O primeiro abalo veio nas eleições parlamentares de maio/2012, quando SYRIZA ganhou 16% dos votos, quadruplicando seu número de parlamentares, e a isto foi acompanhado em junho, na segunda eleição, quando o partido subiu para um pouco menos de 27%, somente dois pontos percentuais atrás de Nova Democracia. SYRIZA ganhou níveis ainda mais elevados de apoio entre os trabalhadores dos setores privado e público, e dos desempregados. Entre os jovens, a mudança ainda foi maior.
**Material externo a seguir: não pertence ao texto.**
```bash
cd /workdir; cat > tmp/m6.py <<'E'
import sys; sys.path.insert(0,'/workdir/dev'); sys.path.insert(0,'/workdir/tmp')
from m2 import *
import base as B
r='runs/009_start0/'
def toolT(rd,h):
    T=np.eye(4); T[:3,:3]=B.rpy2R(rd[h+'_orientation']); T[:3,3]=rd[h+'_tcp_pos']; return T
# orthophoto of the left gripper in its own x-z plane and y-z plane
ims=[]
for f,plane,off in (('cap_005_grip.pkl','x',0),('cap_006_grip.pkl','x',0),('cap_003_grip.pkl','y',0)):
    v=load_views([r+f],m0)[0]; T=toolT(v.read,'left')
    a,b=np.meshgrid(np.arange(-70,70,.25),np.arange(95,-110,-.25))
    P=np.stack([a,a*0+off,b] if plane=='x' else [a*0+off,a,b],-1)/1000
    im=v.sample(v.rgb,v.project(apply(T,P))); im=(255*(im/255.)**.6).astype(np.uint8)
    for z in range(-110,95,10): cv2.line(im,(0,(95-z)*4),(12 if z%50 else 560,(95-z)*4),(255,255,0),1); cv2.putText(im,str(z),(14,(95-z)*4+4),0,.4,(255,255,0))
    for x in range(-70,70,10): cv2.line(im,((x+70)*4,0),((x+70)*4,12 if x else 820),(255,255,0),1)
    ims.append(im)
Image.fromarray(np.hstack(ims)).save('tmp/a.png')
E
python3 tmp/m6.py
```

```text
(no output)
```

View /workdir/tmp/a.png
Foi esta a primeira vez que um partido que tinha raízes na tradição comunista ultrapassou um partido socialdemocrata desde a queda do muro de Berlim. Mas, enquanto a ascensão do PASOK veio em um período que lhe permitiu estabilizar-se e se tornar uma grande força política grega durante décadas, a ascensão de SYRIZA veio em um período histórico muito diferente.

SYRIZA chegou ao poder prometendo dar um fim à austeridade, mas, uma vez no governo, rapidamente se afastou da linguagem radical que tinha adotado antes da eleição de janeiro de 2015 e acabou se rendendo à Troika depois do referendo de julho de 2015. Isto teve impacto no apoio eleitoral de SYRIZA, embora, se olharmos apenas para a percentagem que obteve, isto não seja tão evidente.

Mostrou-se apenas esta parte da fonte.